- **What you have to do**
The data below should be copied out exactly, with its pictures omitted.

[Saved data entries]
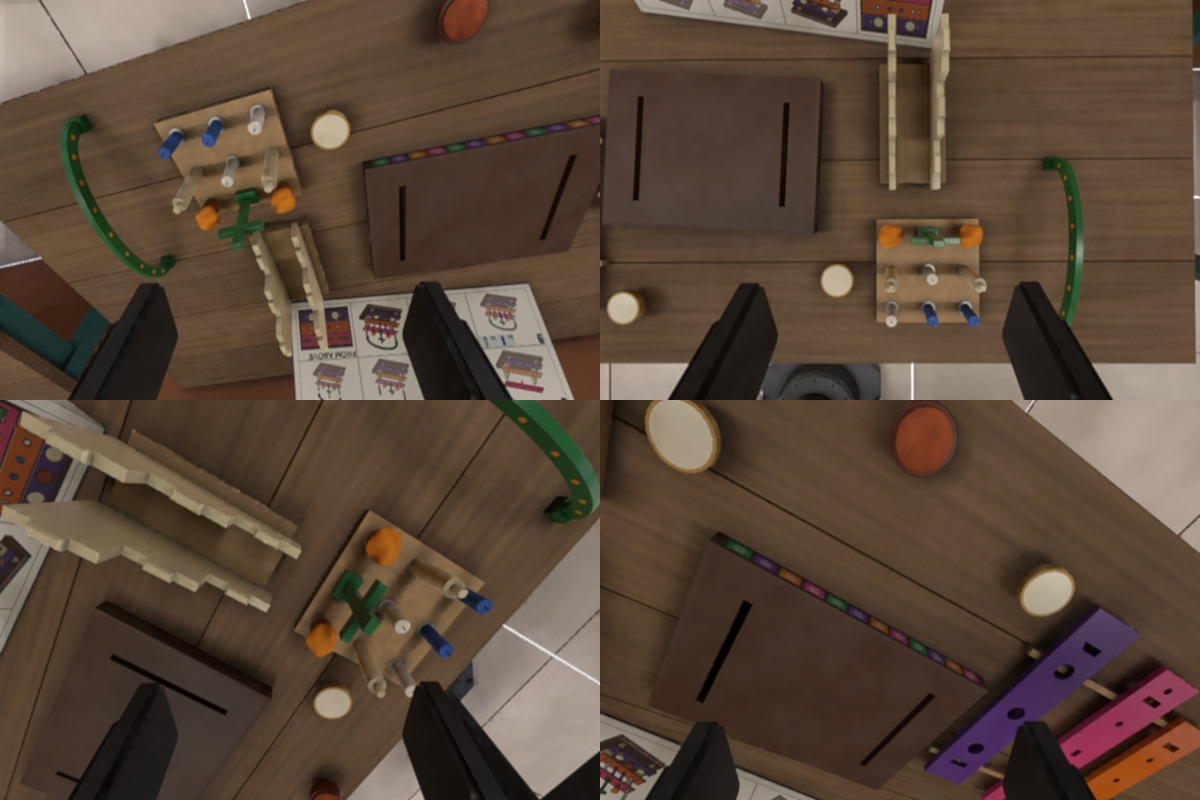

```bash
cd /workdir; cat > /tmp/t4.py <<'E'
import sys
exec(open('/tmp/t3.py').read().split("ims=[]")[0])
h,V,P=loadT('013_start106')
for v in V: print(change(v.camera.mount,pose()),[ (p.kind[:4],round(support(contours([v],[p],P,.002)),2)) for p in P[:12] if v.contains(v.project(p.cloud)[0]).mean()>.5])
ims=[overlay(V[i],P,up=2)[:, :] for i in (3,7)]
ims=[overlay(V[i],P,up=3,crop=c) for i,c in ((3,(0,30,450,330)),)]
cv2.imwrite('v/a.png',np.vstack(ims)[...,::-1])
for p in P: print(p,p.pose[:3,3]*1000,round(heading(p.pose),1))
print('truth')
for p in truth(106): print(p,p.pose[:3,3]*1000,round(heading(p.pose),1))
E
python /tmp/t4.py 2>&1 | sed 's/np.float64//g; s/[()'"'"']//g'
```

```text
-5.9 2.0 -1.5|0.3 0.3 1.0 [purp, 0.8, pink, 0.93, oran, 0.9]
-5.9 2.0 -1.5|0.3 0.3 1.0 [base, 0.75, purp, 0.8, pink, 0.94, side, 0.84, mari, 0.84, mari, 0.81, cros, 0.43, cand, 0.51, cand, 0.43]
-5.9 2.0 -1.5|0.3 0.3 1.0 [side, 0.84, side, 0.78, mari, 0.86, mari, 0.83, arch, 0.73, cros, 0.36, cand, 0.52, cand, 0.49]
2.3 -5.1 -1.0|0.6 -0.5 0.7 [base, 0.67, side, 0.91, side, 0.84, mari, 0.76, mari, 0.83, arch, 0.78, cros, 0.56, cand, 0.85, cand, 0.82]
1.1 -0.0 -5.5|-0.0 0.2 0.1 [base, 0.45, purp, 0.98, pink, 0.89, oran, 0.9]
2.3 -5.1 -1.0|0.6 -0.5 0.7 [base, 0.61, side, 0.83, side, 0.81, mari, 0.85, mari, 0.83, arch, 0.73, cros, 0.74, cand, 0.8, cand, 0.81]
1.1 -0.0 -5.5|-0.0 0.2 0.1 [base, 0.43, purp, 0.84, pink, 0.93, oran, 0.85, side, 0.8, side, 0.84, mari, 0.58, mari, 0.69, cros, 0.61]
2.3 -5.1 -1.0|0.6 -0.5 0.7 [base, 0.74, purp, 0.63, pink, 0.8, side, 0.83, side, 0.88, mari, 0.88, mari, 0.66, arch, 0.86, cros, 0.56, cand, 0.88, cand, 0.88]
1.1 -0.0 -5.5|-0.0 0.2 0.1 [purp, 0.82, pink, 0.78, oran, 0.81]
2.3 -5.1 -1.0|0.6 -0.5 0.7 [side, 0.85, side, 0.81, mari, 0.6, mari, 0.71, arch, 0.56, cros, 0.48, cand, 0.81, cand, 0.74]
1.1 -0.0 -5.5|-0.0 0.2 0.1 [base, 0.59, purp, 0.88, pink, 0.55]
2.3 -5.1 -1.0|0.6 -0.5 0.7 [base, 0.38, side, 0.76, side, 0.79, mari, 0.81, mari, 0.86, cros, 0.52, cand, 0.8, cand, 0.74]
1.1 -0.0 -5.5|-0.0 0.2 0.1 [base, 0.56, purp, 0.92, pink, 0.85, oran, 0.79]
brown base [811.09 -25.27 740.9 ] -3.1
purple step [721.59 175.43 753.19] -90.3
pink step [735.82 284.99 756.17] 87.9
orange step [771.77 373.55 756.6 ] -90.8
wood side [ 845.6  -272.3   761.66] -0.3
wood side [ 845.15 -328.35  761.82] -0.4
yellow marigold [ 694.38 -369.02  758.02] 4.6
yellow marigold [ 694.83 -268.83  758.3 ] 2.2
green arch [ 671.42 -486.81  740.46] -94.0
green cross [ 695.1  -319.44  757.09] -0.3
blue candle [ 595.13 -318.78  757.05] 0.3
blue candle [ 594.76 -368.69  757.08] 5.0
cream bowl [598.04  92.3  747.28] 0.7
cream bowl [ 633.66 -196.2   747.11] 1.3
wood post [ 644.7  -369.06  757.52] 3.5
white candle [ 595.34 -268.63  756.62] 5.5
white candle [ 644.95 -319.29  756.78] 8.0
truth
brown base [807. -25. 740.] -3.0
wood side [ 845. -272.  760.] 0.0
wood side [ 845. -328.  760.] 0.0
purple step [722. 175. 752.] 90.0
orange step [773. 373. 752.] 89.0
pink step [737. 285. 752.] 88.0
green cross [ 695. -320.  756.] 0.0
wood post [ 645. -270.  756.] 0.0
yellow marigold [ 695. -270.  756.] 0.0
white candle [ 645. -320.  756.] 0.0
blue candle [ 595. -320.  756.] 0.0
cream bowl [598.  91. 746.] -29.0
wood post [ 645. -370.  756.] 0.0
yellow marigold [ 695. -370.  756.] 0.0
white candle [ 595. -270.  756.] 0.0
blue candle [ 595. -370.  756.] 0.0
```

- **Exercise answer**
```bash
cd /workdir; cat > /tmp/t4.py <<'E'
import sys
exec(open('/tmp/t3.py').read().split("ims=[]")[0])
h,V,P=loadT('013_start106')
for v in V: print(change(v.camera.mount,pose()),[ (p.kind[:4],round(support(contours([v],[p],P,.002)),2)) for p in P[:12] if v.contains(v.project(p.cloud)[0]).mean()>.5])
ims=[overlay(V[i],P,up=2)[:, :] for i in (3,7)]
ims=[overlay(V[i],P,up=3,crop=c) for i,c in ((3,(0,30,450,330)),)]
cv2.imwrite('v/a.png',np.vstack(ims)[...,::-1])
for p in P: print(p,p.pose[:3,3]*1000,round(heading(p.pose),1))
print('truth')
for p in truth(106): print(p,p.pose[:3,3]*1000,round(heading(p.pose),1))
E
python /tmp/t4.py 2>&1 | sed 's/np.float64//g; s/[()'"'"']//g'
```

```text
-5.9 2.0 -1.5|0.3 0.3 1.0 [purp, 0.8, pink, 0.93, oran, 0.9]
-5.9 2.0 -1.5|0.3 0.3 1.0 [base, 0.75, purp, 0.8, pink, 0.94, side, 0.84, mari, 0.84, mari, 0.81, cros, 0.43, cand, 0.51, cand, 0.43]
-5.9 2.0 -1.5|0.3 0.3 1.0 [side, 0.84, side, 0.78, mari, 0.86, mari, 0.83, arch, 0.73, cros, 0.36, cand, 0.52, cand, 0.49]
2.3 -5.1 -1.0|0.6 -0.5 0.7 [base, 0.67, side, 0.91, side, 0.84, mari, 0.76, mari, 0.83, arch, 0.78, cros, 0.56, cand, 0.85, cand, 0.82]
1.1 -0.0 -5.5|-0.0 0.2 0.1 [base, 0.45, purp, 0.98, pink, 0.89, oran, 0.9]
2.3 -5.1 -1.0|0.6 -0.5 0.7 [base, 0.61, side, 0.83, side, 0.81, mari, 0.85, mari, 0.83, arch, 0.73, cros, 0.74, cand, 0.8, cand, 0.81]
1.1 -0.0 -5.5|-0.0 0.2 0.1 [base, 0.43, purp, 0.84, pink, 0.93, oran, 0.85, side, 0.8, side, 0.84, mari, 0.58, mari, 0.69, cros, 0.61]
2.3 -5.1 -1.0|0.6 -0.5 0.7 [base, 0.74, purp, 0.63, pink, 0.8, side, 0.83, side, 0.88, mari, 0.88, mari, 0.66, arch, 0.86, cros, 0.56, cand, 0.88, cand, 0.88]
1.1 -0.0 -5.5|-0.0 0.2 0.1 [purp, 0.82, pink, 0.78, oran, 0.81]
2.3 -5.1 -1.0|0.6 -0.5 0.7 [side, 0.85, side, 0.81, mari, 0.6, mari, 0.71, arch, 0.56, cros, 0.48, cand, 0.81, cand, 0.74]
1.1 -0.0 -5.5|-0.0 0.2 0.1 [base, 0.59, purp, 0.88, pink, 0.55]
2.3 -5.1 -1.0|0.6 -0.5 0.7 [base, 0.38, side, 0.76, side, 0.79, mari, 0.81, mari, 0.86, cros, 0.52, cand, 0.8, cand, 0.74]
1.1 -0.0 -5.5|-0.0 0.2 0.1 [base, 0.56, purp, 0.92, pink, 0.85, oran, 0.79]
brown base [811.09 -25.27 740.9 ] -3.1
purple step [721.59 175.43 753.19] -90.3
pink step [735.82 284.99 756.17] 87.9
orange step [771.77 373.55 756.6 ] -90.8
wood side [ 845.6  -272.3   761.66] -0.3
wood side [ 845.15 -328.35  761.82] -0.4
yellow marigold [ 694.38 -369.02  758.02] 4.6
yellow marigold [ 694.83 -268.83  758.3 ] 2.2
green arch [ 671.42 -486.81  740.46] -94.0
green cross [ 695.1  -319.44  757.09] -0.3
blue candle [ 595.13 -318.78  757.05] 0.3
blue candle [ 594.76 -368.69  757.08] 5.0
cream bowl [598.04  92.3  747.28] 0.7
cream bowl [ 633.66 -196.2   747.11] 1.3
wood post [ 644.7  -369.06  757.52] 3.5
white candle [ 595.34 -268.63  756.62] 5.5
white candle [ 644.95 -319.29  756.78] 8.0
truth
brown base [807. -25. 740.] -3.0
wood side [ 845. -272.  760.] 0.0
wood side [ 845. -328.  760.] 0.0
purple step [722. 175. 752.] 90.0
orange step [773. 373. 752.] 89.0
pink step [737. 285. 752.] 88.0
green cross [ 695. -320.  756.] 0.0
wood post [ 645. -270.  756.] 0.0
yellow marigold [ 695. -270.  756.] 0.0
white candle [ 645. -320.  756.] 0.0
blue candle [ 595. -320.  756.] 0.0
cream bowl [598.  91. 746.] -29.0
wood post [ 645. -370.  756.] 0.0
yellow marigold [ 695. -370.  756.] 0.0
white candle [ 595. -270.  756.] 0.0
blue candle [ 595. -370.  756.] 0.0
```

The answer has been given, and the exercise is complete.